Gettleman optimistic but says change isn’t instantaneous
EAST RUTHERFORD, N.J. (AP) — A year after fighting off an aggressive cancer, New York Giants general manager Dave Gettleman is thankful to be alive and spirited as ever.
He’s hoping the offseason moves that included the highly criticized trade of Odell Beckham Jr. will turn around a team that has made the playoffs once since 2011.
Speaking on the second day of training camp, Gettleman said Friday the Giants have added depth and a slew of young talent to a team coming off a 5-11 season. Improvement will signal success, he said, adding change isn’t instantaneous.
“It’s about getting better every day, which is what we are looking to do,” Gettleman said.
The 68-year-old GM refused to address recent comments from Beckham, who said the Giants showed a lack of respect in how they informed him of the trade to Cleveland. Beckham was overseas when it happened.

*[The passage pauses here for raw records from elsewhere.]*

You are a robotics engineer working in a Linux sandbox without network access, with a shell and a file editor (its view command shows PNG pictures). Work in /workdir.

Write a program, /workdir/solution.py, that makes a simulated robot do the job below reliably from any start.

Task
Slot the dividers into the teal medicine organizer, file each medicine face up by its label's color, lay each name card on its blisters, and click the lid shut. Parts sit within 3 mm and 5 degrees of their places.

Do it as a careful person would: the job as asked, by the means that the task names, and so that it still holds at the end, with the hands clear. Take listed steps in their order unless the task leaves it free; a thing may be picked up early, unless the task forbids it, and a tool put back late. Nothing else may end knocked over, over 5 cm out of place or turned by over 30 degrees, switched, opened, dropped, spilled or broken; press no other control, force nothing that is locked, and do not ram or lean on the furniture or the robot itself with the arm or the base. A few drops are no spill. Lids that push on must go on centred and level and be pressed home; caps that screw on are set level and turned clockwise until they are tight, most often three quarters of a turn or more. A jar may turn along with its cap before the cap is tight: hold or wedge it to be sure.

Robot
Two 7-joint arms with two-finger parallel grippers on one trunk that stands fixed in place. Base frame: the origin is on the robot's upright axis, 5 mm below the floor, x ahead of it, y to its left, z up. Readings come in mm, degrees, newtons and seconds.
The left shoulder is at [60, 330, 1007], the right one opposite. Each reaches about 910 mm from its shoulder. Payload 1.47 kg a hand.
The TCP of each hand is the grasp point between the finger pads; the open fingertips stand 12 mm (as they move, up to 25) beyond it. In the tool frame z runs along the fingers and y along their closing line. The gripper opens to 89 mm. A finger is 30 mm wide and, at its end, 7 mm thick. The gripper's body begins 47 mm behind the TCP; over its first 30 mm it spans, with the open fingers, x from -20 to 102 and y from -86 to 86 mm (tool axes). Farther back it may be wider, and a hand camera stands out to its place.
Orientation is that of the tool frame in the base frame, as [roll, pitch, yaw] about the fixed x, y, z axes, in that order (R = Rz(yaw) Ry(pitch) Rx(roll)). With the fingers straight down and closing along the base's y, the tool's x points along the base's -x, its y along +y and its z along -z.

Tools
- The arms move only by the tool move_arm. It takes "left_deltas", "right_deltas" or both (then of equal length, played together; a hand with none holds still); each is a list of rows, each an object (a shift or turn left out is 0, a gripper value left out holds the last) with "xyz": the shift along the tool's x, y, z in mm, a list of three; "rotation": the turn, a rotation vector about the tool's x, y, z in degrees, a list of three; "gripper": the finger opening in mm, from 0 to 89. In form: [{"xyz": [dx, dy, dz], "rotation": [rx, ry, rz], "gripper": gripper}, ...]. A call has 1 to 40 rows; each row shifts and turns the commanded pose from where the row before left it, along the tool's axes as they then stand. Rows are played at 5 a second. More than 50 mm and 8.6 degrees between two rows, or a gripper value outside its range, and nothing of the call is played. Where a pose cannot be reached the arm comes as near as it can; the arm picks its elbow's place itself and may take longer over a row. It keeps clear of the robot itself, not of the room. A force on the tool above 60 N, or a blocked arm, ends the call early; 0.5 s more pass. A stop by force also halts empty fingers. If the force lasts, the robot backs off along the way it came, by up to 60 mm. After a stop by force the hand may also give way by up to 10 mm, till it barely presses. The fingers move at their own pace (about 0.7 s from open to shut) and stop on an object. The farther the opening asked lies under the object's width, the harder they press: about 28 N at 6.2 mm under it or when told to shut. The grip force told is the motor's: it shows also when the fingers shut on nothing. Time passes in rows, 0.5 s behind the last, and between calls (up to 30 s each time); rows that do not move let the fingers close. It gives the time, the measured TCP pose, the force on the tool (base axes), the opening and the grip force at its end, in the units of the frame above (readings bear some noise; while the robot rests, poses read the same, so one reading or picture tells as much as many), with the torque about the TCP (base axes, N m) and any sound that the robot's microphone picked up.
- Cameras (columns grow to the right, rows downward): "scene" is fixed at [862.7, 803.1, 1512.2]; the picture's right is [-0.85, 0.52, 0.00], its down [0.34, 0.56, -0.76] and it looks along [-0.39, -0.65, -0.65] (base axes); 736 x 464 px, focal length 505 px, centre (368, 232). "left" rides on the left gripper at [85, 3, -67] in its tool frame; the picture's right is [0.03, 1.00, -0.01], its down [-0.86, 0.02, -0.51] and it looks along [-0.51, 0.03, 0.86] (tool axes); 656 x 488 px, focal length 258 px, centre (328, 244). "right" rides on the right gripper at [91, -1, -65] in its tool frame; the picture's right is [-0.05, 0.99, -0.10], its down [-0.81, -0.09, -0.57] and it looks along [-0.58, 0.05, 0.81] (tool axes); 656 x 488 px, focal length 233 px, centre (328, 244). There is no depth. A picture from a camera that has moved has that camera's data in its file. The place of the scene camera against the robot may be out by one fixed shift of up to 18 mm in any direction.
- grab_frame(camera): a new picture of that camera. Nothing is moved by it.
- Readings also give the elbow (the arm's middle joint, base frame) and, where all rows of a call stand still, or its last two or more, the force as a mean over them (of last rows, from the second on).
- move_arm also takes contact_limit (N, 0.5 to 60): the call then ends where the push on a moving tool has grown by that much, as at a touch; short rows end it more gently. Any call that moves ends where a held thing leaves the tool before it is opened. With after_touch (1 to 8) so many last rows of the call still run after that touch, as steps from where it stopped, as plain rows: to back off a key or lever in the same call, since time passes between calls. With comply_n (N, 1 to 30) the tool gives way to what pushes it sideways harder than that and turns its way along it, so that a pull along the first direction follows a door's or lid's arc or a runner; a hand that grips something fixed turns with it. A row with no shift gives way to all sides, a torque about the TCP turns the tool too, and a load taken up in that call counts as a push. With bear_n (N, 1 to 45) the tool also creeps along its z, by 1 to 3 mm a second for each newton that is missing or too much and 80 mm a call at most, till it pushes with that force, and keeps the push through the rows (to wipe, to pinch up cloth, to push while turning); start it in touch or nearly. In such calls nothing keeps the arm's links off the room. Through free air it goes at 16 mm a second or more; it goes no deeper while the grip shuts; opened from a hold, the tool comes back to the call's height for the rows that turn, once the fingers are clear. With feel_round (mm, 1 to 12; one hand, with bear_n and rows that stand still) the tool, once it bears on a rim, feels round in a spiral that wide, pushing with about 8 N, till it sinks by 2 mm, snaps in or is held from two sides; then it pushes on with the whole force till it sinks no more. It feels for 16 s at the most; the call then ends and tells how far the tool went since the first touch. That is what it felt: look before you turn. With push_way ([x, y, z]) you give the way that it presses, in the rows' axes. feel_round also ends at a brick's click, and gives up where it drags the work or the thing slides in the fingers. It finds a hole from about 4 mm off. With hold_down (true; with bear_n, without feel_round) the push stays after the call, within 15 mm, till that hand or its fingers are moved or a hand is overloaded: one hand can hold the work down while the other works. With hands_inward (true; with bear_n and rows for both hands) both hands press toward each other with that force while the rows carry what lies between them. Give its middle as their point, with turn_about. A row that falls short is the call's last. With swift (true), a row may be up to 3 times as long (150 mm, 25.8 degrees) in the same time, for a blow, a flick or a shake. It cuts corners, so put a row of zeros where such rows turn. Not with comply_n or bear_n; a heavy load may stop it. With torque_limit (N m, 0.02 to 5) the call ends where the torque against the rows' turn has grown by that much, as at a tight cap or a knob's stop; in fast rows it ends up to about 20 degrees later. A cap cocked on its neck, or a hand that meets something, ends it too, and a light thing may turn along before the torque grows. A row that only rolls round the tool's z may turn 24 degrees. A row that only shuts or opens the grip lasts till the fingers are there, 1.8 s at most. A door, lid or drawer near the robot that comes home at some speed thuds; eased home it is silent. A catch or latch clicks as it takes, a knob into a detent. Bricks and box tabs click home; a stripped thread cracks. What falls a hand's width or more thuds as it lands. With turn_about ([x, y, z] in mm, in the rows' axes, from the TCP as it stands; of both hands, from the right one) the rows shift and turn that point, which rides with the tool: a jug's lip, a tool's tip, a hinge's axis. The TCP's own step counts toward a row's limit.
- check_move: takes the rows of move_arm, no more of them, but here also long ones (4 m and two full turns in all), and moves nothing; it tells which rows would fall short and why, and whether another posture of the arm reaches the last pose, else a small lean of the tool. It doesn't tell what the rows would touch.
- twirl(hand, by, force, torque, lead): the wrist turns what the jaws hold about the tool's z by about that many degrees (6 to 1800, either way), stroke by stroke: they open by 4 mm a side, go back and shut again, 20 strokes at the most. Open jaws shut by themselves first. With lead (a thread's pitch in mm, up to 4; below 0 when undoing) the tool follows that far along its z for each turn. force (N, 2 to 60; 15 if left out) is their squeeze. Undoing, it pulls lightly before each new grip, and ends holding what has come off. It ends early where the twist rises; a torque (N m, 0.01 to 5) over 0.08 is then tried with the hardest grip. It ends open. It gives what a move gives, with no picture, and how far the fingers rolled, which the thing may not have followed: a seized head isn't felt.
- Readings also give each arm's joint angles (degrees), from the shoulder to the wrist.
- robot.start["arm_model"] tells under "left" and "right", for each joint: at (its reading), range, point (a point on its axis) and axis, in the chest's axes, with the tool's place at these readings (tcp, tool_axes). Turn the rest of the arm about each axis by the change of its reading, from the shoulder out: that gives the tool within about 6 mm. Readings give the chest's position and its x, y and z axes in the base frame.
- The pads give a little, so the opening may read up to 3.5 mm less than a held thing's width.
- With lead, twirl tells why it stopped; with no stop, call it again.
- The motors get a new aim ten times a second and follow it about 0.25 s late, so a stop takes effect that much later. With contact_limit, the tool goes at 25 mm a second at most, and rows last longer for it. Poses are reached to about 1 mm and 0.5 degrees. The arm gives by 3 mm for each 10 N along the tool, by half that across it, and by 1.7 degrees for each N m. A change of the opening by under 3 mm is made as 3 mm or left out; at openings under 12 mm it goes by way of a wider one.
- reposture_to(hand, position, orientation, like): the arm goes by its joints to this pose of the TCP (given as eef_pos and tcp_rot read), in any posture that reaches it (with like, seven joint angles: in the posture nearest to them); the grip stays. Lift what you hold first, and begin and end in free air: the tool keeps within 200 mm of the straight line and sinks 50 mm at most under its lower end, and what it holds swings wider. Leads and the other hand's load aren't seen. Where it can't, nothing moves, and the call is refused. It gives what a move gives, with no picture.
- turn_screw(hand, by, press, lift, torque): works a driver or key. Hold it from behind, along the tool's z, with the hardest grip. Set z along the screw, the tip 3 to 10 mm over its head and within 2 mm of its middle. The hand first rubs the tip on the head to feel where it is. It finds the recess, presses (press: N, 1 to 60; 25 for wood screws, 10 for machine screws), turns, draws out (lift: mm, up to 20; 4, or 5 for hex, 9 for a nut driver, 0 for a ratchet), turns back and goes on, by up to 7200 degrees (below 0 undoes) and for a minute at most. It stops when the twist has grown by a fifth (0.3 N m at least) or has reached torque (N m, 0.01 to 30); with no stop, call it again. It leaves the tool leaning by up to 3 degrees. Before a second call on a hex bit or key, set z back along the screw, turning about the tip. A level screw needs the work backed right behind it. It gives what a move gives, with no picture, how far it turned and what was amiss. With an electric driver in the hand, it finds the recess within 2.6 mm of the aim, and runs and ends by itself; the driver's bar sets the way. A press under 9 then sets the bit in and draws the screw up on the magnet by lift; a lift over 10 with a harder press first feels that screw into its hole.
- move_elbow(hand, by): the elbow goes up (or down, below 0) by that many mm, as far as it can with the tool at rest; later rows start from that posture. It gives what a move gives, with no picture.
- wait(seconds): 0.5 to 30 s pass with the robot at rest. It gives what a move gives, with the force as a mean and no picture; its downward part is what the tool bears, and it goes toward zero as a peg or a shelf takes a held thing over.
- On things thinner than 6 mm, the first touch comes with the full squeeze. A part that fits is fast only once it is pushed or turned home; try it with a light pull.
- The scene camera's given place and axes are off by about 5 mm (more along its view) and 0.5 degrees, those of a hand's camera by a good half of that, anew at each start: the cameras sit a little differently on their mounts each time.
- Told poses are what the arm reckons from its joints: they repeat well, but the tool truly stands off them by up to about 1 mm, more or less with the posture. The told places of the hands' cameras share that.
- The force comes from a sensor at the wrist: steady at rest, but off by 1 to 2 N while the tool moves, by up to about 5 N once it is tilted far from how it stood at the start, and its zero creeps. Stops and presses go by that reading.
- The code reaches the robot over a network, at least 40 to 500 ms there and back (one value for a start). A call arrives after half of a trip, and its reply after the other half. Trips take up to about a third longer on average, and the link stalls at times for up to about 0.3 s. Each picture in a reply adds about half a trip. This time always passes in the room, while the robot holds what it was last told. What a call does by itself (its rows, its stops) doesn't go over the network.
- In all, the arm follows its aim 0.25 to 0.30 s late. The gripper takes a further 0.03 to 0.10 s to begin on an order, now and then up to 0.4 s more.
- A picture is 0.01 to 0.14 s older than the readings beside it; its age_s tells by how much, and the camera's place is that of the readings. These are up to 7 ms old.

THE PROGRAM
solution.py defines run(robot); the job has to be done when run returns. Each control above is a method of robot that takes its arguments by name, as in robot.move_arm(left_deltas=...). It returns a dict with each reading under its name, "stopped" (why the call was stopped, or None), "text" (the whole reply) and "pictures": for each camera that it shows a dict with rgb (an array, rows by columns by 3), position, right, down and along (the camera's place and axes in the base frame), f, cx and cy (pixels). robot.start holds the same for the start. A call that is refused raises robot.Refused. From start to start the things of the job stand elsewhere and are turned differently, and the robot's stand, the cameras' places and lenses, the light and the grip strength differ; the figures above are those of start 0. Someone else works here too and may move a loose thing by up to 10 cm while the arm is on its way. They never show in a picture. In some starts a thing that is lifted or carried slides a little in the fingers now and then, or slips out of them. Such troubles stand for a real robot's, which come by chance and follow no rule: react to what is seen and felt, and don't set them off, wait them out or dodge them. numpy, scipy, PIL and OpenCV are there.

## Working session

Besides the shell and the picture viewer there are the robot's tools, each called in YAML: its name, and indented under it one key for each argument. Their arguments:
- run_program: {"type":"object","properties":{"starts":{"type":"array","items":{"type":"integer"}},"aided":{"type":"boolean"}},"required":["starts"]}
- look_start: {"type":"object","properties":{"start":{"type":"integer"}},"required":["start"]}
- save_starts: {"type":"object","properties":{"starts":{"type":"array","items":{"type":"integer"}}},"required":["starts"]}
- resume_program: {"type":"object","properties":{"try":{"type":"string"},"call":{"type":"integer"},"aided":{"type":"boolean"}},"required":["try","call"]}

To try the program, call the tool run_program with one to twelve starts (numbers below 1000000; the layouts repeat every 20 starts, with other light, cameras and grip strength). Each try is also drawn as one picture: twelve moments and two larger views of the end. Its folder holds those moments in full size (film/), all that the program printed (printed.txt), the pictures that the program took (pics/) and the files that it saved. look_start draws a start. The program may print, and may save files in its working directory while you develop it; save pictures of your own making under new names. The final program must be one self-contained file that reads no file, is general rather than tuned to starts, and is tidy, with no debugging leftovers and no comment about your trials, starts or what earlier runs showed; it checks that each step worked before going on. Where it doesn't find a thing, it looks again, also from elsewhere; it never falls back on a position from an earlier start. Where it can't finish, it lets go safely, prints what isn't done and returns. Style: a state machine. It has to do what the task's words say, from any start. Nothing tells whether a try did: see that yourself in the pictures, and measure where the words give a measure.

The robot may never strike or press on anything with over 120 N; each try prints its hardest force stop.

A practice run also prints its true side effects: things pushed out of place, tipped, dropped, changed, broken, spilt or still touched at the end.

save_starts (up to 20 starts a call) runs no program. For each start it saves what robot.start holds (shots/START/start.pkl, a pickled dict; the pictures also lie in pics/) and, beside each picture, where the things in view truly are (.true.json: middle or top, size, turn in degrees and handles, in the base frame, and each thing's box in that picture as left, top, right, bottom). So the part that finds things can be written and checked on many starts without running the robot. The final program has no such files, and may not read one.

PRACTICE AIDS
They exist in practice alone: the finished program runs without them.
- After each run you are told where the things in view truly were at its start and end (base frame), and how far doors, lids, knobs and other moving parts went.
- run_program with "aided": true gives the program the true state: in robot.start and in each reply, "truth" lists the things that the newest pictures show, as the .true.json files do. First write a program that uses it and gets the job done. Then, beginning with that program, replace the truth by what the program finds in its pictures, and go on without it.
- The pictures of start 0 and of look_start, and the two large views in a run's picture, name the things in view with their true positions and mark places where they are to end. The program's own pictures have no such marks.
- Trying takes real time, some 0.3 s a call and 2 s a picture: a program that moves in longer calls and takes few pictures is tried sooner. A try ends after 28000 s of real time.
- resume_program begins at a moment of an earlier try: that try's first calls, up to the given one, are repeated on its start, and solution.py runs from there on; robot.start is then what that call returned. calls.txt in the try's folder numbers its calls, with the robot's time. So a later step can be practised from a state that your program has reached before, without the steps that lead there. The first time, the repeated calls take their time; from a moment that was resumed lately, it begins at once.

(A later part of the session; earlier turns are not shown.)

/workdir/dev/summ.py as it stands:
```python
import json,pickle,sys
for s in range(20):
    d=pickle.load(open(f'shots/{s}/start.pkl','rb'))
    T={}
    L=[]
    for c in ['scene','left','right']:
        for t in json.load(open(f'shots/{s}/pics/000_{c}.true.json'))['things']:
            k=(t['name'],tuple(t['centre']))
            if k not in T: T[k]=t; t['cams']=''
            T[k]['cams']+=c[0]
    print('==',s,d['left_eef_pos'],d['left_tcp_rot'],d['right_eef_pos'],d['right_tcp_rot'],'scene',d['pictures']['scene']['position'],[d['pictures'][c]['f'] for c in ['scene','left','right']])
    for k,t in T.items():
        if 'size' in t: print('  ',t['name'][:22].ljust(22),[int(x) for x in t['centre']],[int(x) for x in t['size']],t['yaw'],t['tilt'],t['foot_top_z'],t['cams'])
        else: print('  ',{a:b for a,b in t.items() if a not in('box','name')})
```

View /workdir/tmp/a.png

“Odell plays for the Cleveland Browns now and we are moving on. Wish him the best.” Gettleman said, adding he was not going to answer any questions about Beckham.
He wanted to talk about his team and he did. The only time he struggled was discussing his lymphoma, which is now in remission.
“A year ago I was fighting for my life,” Gettleman said.
After saying the words, he stopped talking for almost 10 seconds and took a drink of water. His eyes welled.
“But I am here and I am healthy and I am feisty,” he said. “Like I said at my opening presser, I come in every day to kick some (butt). I feel great.”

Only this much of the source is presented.